The big oven will not be turned on; as the little bake oven will suffice. The electric bill will be lower; as well as the water bill for the holidays. I skipped the messages left on the voice answering service. Didn't feel in the mood to make any happy greetings.

Forget the cards for the holidays. Cannot afford a box of 22 cards, nor the stamps to go on them. May as well, get some fattening snacks and turn on the TV. I have to pay for cable, now anyway, because of the new FTC rules.

The cost of living has turned us into cave-like zoombies. The thrill of traveling out-of-town is too costly. The local theme-park just raised the cost of tickets for one day to $75.

Going to a movie house, means the possibility of becoming sick from "some" kind of infection..from the toilet seats...or the lobby seats..or the popcorn...or the dollar bills in-change. Who knows, how the "disease" will GET you...but be assured that something will probably make you ill.

The kids have turned "nasty" because, it is easier for them to avoid you when they owe you money...they owe the bank money..and they just quit their jobs....or they got laid off. In the meantime, it is NOT a stretch for them to be able to still afford trips out-ot-town...or fancy coffees.

The elder parents and aunts and uncles have all died, because of their black-lung diseases finally catching up to them. They couldn't afford the cost of health care anyway. So, it was easier to close their eyes and wait for night-fall to take their souls away.

Life certainly is not as much fun as it used to be. When the old folks would be around to tell the stories of their past, while the oven smelled of freshly baked pies and big fat healthy locally grown turkeys. The kids would actually come up and give you a hug and be very happy to see you. For they had no guilt and did not have to hide in shame.

You could leave the lights on in the "next" room, while you went to the kitchen and got a glass of cool water from the tap at the sink. No, life just isn't the way it used to be.

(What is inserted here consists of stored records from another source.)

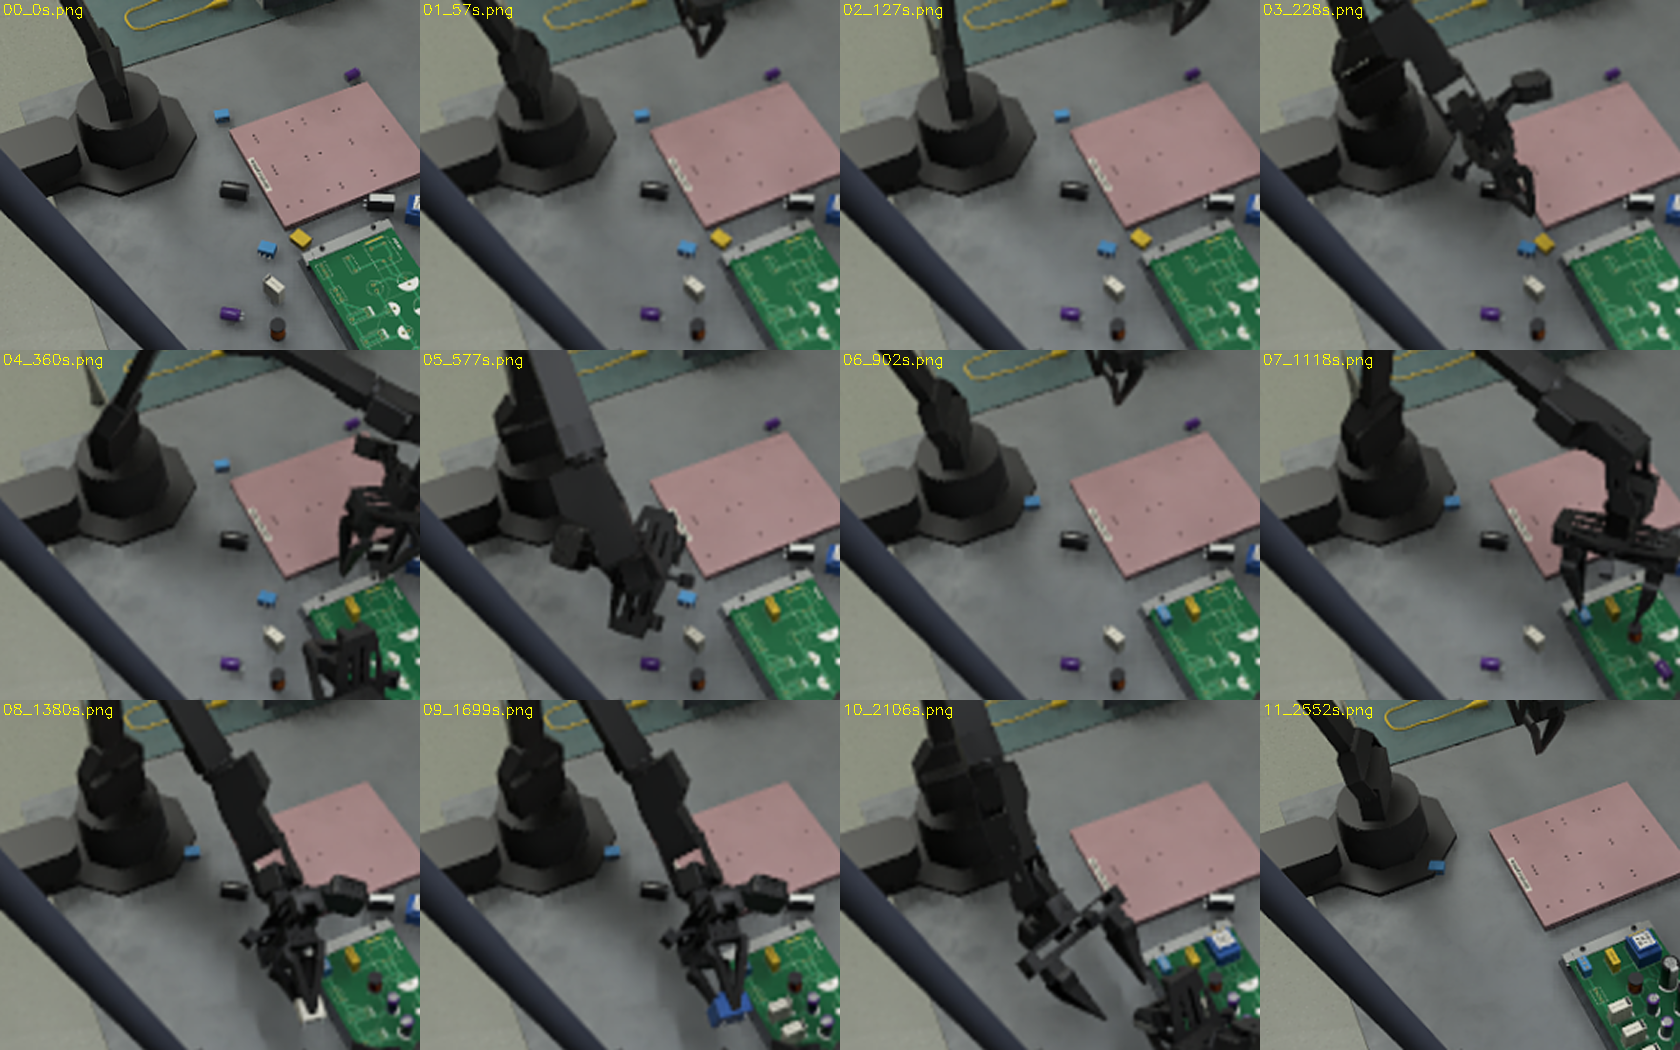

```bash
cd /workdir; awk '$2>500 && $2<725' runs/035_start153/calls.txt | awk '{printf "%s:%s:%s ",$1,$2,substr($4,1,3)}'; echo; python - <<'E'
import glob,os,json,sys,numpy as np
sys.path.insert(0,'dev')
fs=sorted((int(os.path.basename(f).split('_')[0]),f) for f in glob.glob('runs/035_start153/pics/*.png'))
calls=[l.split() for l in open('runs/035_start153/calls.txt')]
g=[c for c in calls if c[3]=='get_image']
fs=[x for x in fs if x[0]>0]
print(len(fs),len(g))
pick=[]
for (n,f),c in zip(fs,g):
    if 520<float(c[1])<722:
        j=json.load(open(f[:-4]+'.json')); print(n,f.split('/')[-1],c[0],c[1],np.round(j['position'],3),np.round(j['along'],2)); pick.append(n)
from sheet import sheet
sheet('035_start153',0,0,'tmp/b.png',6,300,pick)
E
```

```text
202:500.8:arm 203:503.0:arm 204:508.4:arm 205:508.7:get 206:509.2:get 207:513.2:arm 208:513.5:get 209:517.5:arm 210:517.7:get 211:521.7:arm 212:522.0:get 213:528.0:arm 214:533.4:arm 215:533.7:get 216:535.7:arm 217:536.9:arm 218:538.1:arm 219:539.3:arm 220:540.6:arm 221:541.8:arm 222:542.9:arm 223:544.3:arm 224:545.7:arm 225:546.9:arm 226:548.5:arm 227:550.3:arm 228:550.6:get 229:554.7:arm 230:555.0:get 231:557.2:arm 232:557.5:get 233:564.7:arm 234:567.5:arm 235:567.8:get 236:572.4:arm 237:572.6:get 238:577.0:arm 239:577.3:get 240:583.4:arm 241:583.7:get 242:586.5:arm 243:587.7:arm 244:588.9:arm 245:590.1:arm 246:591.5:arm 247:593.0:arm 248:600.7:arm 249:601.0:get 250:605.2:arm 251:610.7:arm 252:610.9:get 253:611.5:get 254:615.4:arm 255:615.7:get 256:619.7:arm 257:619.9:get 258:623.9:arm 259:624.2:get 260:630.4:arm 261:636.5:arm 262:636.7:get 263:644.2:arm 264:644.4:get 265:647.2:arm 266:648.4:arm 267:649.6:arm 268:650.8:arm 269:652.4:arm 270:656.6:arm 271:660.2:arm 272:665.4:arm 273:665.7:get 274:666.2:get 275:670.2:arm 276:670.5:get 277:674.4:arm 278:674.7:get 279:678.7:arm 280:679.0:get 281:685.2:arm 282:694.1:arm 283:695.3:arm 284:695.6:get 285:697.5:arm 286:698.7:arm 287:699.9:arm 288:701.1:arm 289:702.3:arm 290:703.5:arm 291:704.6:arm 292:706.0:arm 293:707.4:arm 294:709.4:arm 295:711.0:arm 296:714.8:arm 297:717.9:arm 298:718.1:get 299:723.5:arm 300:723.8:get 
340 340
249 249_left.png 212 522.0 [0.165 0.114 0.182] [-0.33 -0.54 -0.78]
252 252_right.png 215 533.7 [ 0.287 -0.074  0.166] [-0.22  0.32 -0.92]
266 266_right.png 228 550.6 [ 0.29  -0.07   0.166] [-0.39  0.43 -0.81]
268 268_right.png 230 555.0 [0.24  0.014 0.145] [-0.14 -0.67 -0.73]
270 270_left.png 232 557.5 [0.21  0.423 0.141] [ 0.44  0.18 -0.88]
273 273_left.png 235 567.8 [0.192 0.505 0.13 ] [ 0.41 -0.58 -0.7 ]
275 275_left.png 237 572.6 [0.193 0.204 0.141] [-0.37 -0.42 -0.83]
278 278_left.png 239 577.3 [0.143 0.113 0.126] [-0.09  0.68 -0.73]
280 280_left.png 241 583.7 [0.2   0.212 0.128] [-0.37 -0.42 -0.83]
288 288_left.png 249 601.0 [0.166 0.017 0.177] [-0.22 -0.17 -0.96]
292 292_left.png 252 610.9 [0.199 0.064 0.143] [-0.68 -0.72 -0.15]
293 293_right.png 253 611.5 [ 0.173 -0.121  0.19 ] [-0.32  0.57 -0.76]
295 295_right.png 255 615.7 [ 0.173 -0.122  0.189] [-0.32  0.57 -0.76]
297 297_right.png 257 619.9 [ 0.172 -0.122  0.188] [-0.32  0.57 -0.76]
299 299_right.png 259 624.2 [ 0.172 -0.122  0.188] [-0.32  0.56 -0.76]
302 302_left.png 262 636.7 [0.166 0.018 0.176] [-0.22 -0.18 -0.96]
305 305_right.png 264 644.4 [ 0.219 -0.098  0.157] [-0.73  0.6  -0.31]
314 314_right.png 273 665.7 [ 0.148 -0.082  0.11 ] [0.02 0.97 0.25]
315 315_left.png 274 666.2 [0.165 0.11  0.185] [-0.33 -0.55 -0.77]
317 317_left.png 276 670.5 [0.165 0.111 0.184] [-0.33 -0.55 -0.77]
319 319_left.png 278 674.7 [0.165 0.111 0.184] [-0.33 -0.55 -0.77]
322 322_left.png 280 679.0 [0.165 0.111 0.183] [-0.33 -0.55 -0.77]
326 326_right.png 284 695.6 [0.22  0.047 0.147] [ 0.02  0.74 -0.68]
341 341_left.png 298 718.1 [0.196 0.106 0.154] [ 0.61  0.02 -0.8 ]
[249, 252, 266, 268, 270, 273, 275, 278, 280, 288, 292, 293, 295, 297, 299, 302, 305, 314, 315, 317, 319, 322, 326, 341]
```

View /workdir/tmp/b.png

I miss it. I miss the laughter. I miss being able to trust strangers. I miss being able to take a walk in a park alongside a river and not worry about being mugged. I miss my kids being proud of themselves and honest with others.

Now, it just seems as if we walk in a mist of gray, not being able to see a day of clear sunny hope. Each day, the stories become harder to listen to. Each day, one more man is laid off from his job. Each day, one more mother has to hide her tears. Each day, one more child somewhere goes to bed "wishing" that the pain in their stomachs would go away.

Yes, I miss the "way it used to be". I dread the way it is.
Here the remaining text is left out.